Some people believe that a lot of tension can be solved by improving the post-purchase experience. A mechanical breakdown is a top concern when buying a used car. Shoppers want to remove the uncertainty of buying used by having some safety umbrella in place: a return policy, a reasonable breakdown insurance, and a service experience that addresses their post-purchase concerns. This is where transparency also comes into play in the form of a full disclosure of a vehicle’s condition plus a detailed inspection report that lists all repairs that have been done during reconditioning.

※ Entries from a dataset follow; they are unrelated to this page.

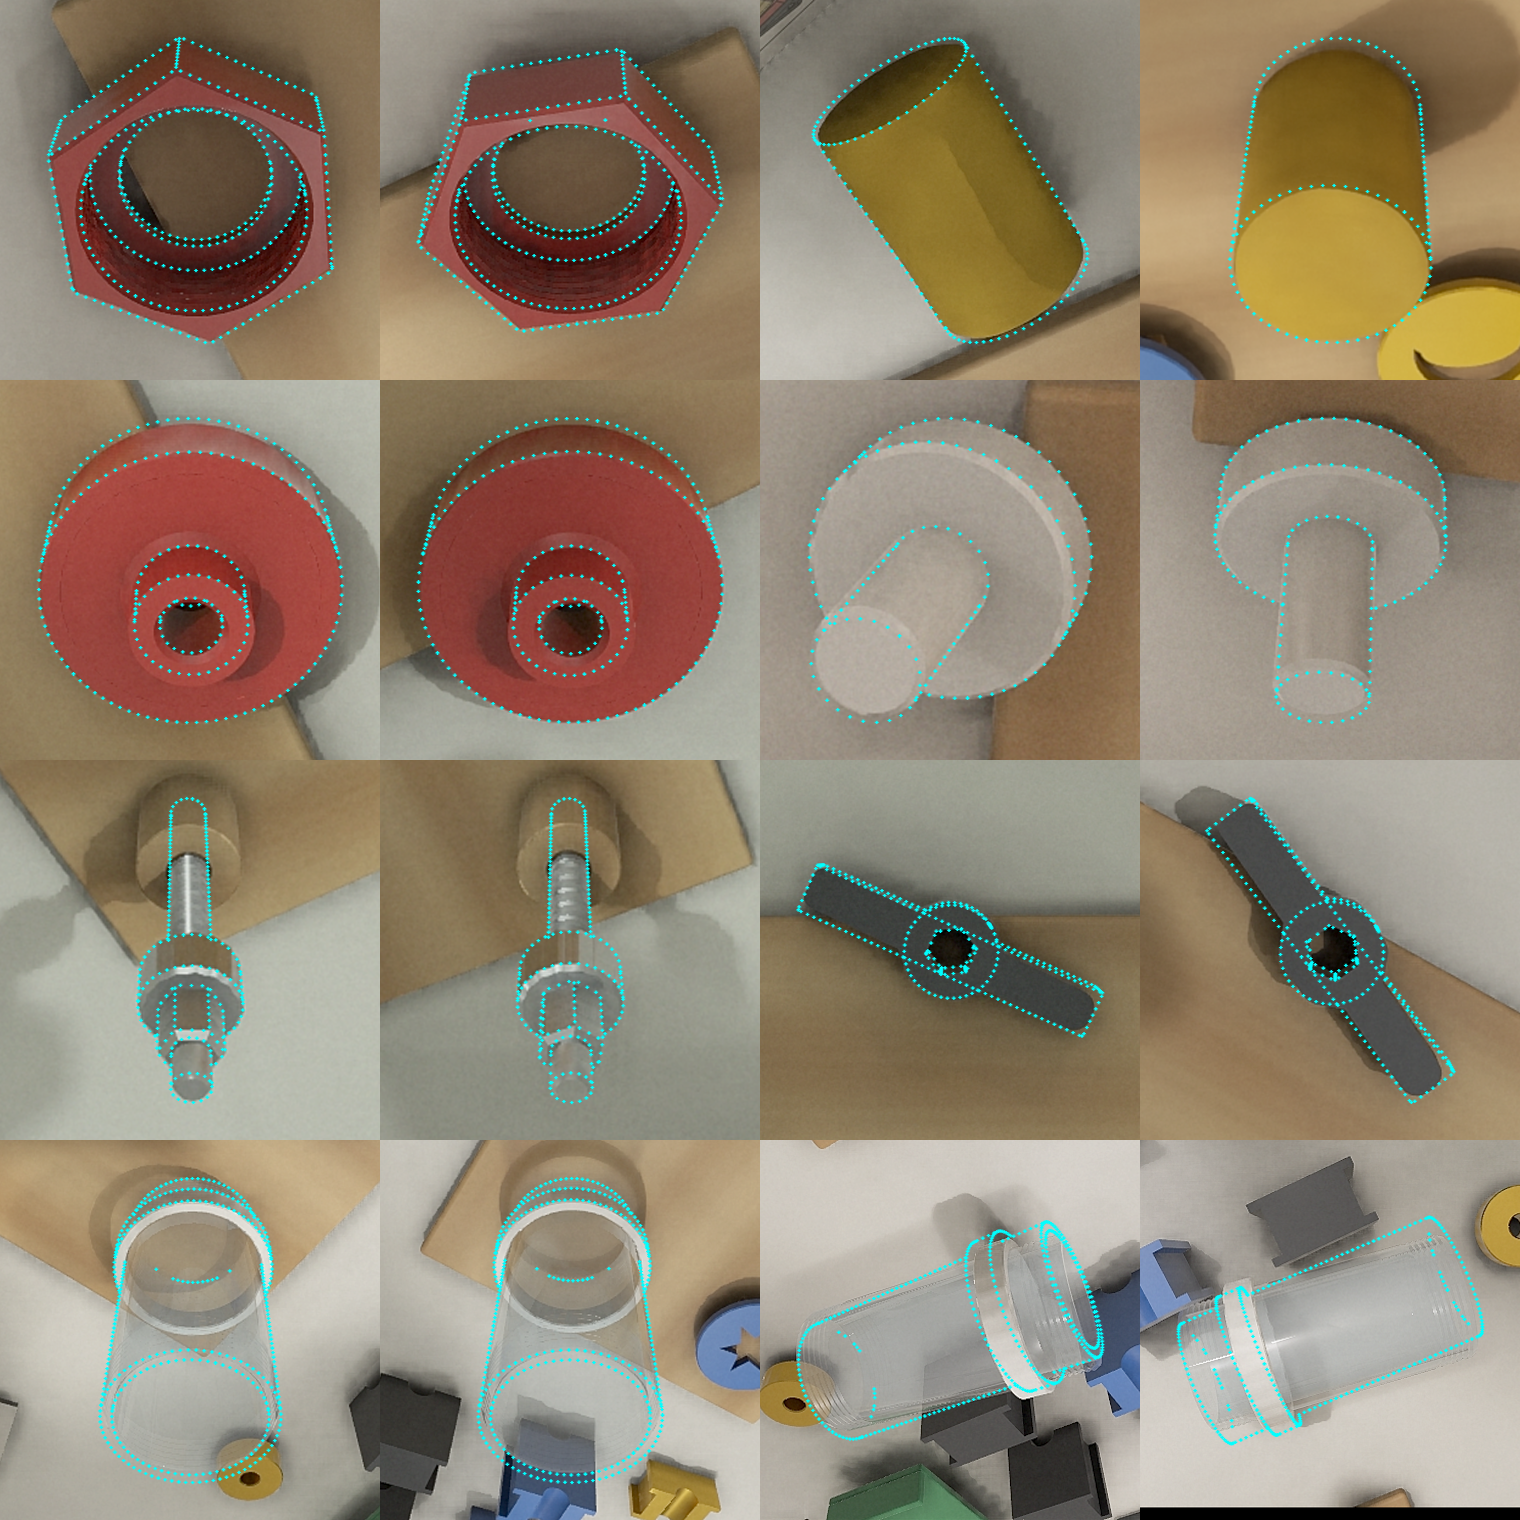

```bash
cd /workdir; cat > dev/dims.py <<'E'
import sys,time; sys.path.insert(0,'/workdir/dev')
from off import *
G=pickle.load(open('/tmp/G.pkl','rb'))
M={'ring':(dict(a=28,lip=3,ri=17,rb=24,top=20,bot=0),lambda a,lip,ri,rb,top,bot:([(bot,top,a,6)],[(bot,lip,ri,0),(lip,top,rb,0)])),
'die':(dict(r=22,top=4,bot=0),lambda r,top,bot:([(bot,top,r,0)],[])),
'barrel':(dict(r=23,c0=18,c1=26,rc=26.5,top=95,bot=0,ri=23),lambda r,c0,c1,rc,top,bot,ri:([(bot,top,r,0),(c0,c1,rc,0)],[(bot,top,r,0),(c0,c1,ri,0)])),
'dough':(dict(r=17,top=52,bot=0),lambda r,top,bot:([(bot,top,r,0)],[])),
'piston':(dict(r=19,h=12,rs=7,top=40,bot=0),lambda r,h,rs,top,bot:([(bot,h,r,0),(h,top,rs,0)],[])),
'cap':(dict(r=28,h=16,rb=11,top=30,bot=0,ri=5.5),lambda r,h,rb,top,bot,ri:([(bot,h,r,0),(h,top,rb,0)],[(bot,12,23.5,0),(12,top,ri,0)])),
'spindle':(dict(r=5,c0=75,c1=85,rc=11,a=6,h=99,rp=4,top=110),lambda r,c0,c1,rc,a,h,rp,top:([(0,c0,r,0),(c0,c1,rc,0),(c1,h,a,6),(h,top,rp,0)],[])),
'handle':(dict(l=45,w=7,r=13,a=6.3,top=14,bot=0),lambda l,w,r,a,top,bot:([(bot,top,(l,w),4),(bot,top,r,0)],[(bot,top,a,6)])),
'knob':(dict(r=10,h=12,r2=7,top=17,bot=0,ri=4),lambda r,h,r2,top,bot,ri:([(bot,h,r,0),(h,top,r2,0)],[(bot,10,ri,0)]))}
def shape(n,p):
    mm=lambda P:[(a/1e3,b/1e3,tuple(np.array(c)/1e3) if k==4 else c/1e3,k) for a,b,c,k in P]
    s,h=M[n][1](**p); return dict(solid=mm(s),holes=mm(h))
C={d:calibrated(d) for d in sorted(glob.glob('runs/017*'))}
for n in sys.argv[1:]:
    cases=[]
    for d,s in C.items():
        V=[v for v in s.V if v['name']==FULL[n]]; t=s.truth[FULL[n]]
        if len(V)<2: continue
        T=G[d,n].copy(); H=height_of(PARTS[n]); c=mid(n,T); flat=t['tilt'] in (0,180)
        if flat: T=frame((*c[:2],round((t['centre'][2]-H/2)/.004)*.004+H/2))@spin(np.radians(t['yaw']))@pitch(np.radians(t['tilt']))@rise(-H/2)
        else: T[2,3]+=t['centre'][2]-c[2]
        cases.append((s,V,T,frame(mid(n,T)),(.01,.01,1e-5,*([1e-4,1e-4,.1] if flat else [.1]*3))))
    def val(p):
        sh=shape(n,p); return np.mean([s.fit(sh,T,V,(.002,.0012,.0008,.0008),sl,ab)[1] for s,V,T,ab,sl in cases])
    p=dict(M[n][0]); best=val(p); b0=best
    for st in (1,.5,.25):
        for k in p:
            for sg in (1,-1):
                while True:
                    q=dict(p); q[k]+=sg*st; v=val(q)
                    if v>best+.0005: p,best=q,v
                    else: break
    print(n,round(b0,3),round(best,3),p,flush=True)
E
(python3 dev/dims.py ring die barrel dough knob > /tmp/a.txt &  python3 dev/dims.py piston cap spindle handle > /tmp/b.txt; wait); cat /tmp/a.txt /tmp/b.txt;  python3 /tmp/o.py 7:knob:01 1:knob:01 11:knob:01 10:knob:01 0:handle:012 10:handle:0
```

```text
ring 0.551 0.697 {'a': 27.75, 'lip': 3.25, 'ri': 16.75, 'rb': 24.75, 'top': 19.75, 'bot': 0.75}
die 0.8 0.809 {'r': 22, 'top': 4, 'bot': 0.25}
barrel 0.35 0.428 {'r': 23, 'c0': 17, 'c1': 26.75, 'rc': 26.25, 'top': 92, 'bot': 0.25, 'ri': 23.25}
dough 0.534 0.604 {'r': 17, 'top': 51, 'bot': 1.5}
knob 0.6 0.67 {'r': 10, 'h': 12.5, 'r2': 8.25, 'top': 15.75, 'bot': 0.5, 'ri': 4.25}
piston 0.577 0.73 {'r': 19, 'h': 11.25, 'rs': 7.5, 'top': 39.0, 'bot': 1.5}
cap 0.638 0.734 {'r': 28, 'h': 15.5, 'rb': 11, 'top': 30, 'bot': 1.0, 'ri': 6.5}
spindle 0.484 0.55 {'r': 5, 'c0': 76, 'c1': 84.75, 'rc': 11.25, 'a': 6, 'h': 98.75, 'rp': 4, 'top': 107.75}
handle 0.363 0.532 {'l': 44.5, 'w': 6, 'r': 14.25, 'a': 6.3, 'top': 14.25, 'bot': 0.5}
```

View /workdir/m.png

Consumers rightfully expect that dealers will not sell them vehicles with hidden defects that will add financial and time burdens. Despite signing the “as-is” addendum, shoppers believe that the selling dealership bears the responsibility of addressing mechanical issues for a reasonable period after the purchase. They are obviously upset if presented with a large repair bill shortly after completing the transaction.
Lastly, quite a few people mentioned the word “experience” with many different facets of it. In a recent survey, 64% of auto consumers said that the customer experience is more important than the actual price when buying a car online. End-to-end customer service plays a crucial part making the experience enjoyable. Opportunities to create a remarkable experience exists at every touch point with the shopper: knowledgeable and consultative sales approach, prompt and informative email responses, assistance with navigating financing and fees, efficient service lane processes, and so on.
🧨 What happens if Carvana goes bankrupt?
In my previous newsletter I took a deep dive on Carvana's 3rd party marketplace. Today, I want to explore the looming bankruptcy as a likely scenario for Carvana. I did some research and spoke with a bankruptcy attorney. Here's what he said. The management expects a decline in number units and profit per unit in Q4. Carvana has over $6.6 billion of debt but not nearly enough cash to cover it. The bankruptcy may have already happened if Apollo, an investment company specialized in distressed debt, didn’t give them a $1 billion loan earlier this year.

Chapter 11 is the likely scenario here because there is value in continuing running the business. The reorganization will be run by company executives, typically headed by someone from a big investment bank.